Но эти мелочи не мешали нам долгое время сохранять нежную привязанность друг к другу.

Перейдя в Малый драматический, Ира стала постоянно ездить за границу. Спектакли Додина на Западе принимали с большим восторгом, и гастроли МДТ иногда длились по несколько месяцев.

К моим музыкальным занятиям Ира никак не относилась, она не очень понимала, что я такое делаю, тем более не могла предположить, что это станет моей профессией. Но она видела, что моя работа приносит мне радость и деньги, что я абсолютно счастлив, и не мешала.

Так мы и жили: у меня были буги-вуги каждый день, у нее каждый день Федор Абрамов.

Если не считать студенческих работ, мы ни разу не сыграли вместе.
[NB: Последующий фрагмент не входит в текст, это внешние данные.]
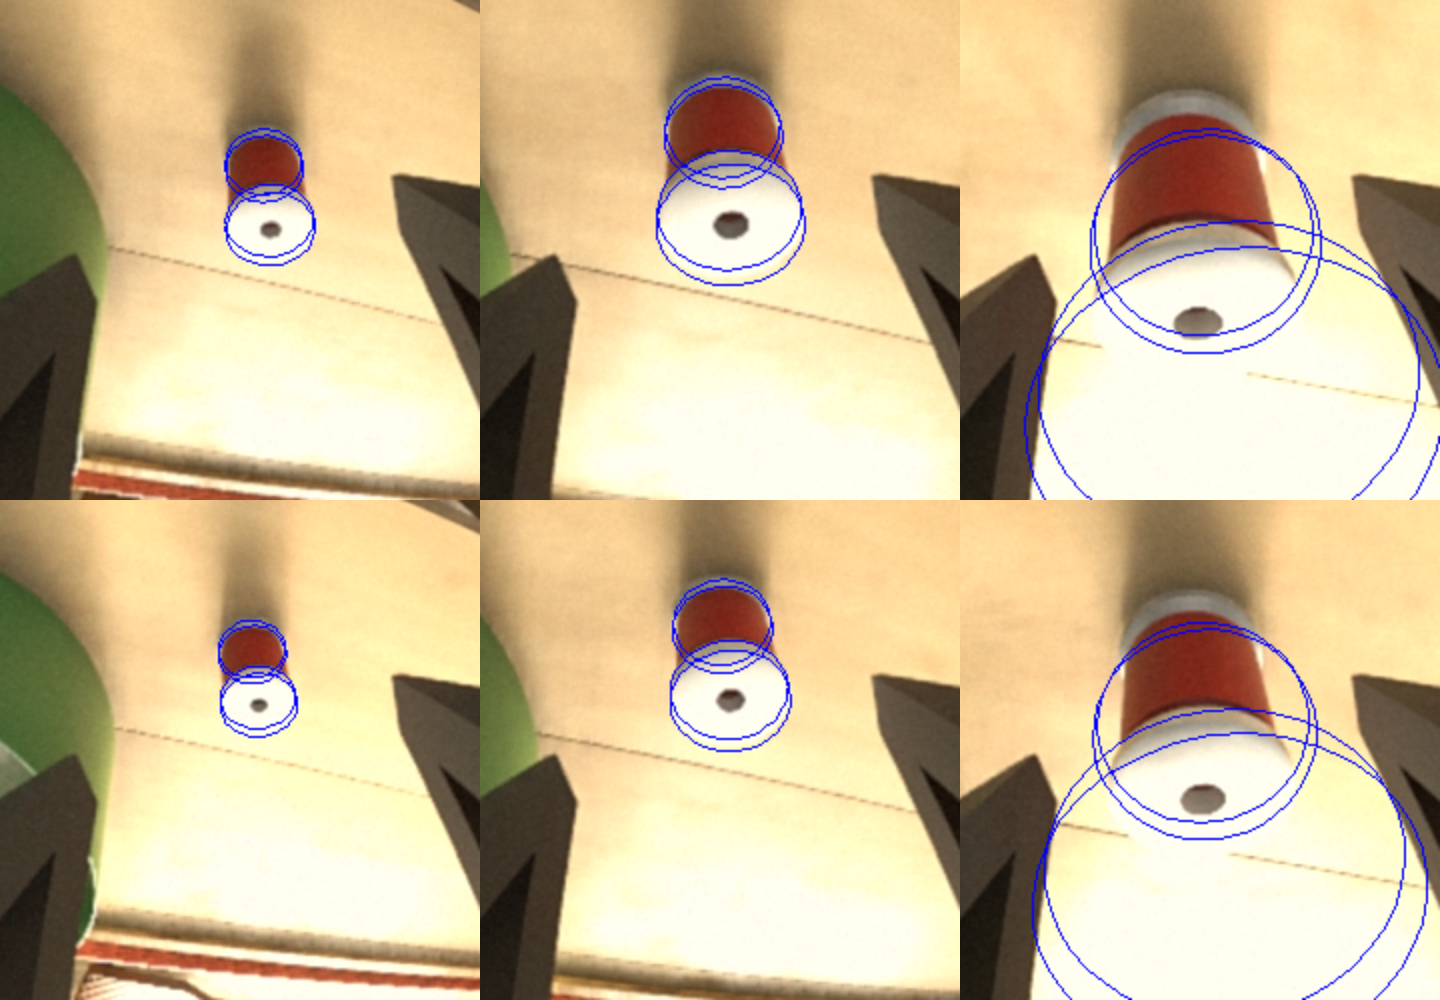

Лишь однажды мы вдвоем появились на телеэкране в фильме «Грустить не надо», где звучали песни 1930—40-х годов в исполнении Андрея Миронова и Ларисы Голубкиной, Александра Хочинского и Антонины Шурановой, В том фильме мы спели с Ирой песню «Под зеленой листвою».

Второй и последний раз мы выступили вместе на Израильском телевидении в программе «Субботний вечер с Эхудом Манором», в шутку разыграв на иврите басню Ивана Крылова «Ворона и Лисица».

Когда я ушел из «Секрета», Ира обрадовалась, что я наконец вернусь в театр и займусь серьезной работой. Она организовала мне встречу со Львом Абрамовичем.

Додин отнесся ко мне очень благосклонно, пригласил участвовать в репетициях «Бесов», возможно, мне светила роль Ставрогина.

Сначала я воодушевился, но потом, поразмыслив, понял, что ринулся в театр только из-за того, что в этой профессии что-то умею. После пяти лет самостоятельной жизни с «Секретом» я уже не мог вынести никакого диктата, даже самого Льва Абрамовича Додина. В МДТ я не пошел.

В 1990 году я сказал жене, что хочу уехать в Израиль, Ира ни минуты не раздумывала, как поступить, и поехала со мной.